Small differences in the content of light, far more subtle than what we can perceive as different colours, carry valuable information about the health status of vegetation. Hyperspectral imaging reveals this by splitting light into a large number of spectral components. Remote sensing applications use this spectral data to derive accurate information of even minor changes in the state of vegetation, water or other objects.

With compact hyperspectral cameras, vegetation can be monitored from multiple platforms, including small drones and satellites. VITO Remote Sensing wants to make the extraction of accurate information at high update rates more accessible, to support precision agriculture, environmental and vegetation monitoring.

Exploiting the potential of hyperspectral imaging and small aircraft

Small drones have made high resolution local monitoring accessible. By equipping them with miniature hyperspectral imagers, their potential can be increased. But for that, new technologies are needed. A particularly well-suited technology is based on thin film interference filters (or linear variable filters – LVF) which can be deposited directly onto imaging sensors.  This creates a very compact design which can be produced in a cost effective way. Fundamentally different from traditional hyperspectral imagers, such imagers allow to acquire 2-dimensional images by sensing different parts of the spectrum at different pixel locations. Developed by our partner imec, the Belgian research and innovation center in nano-electronics and digital technology, VITO Remote Sensing has been involved in optimising this technology for remote sensing requirements.
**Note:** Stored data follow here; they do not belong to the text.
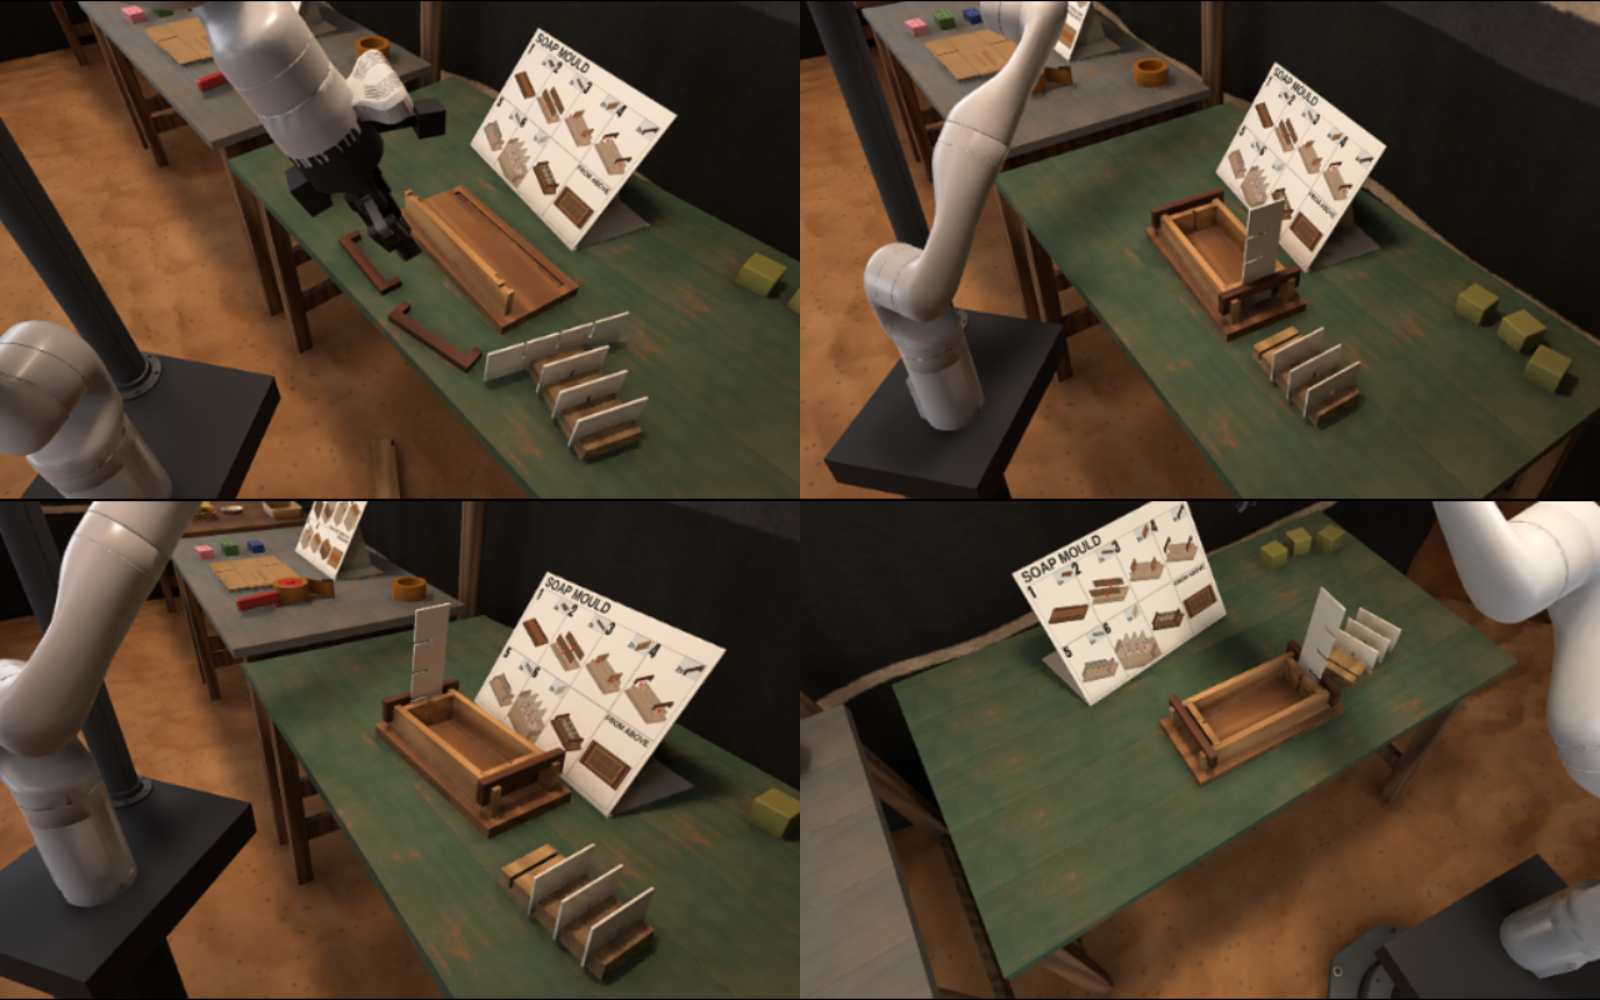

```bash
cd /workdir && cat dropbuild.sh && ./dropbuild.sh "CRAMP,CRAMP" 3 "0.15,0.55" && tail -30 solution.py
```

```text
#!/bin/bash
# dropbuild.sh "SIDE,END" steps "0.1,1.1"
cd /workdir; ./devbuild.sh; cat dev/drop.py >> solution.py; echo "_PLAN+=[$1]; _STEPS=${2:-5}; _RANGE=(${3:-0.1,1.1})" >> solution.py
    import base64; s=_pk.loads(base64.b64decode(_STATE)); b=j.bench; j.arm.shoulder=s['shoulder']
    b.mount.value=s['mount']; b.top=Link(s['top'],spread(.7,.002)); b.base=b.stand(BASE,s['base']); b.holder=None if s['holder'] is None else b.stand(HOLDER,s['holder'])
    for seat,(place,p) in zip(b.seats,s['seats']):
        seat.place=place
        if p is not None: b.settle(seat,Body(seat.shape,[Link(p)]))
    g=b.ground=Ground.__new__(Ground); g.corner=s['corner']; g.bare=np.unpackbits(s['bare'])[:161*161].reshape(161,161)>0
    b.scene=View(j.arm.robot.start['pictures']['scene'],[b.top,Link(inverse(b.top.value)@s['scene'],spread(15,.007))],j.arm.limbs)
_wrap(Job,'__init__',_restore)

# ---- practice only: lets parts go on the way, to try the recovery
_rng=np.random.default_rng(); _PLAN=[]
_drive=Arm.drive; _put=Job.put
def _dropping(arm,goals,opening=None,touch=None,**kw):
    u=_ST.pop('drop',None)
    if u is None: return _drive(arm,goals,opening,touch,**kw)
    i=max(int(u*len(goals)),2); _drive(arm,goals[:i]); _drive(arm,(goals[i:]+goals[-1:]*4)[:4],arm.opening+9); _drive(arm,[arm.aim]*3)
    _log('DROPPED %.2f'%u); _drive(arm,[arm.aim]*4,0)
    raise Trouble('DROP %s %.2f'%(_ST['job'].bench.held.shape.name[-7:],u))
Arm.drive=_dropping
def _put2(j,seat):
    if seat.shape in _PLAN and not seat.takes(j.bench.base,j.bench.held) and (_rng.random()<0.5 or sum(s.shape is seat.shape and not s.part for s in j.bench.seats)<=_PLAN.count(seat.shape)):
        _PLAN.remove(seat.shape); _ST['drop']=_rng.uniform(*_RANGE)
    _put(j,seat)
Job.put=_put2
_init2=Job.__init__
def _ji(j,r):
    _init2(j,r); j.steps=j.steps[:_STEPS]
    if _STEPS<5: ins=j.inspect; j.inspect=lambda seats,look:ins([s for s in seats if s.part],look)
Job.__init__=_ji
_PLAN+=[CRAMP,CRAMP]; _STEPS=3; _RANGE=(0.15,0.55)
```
Get the info out of your data

A compact sensor or camera is only part of the solution. Users also need to get the information out of the acquired data. By adding a user-friendly image processing flow you create a useful remote sensing tool.  This is where VITO Remote Sensing steps in. Thanks to our knowledge and experience in image processing, image quality and remote sensing applications, we have created a unique hyperspectral imaging solution, COSI (compact hyperspectral imaging).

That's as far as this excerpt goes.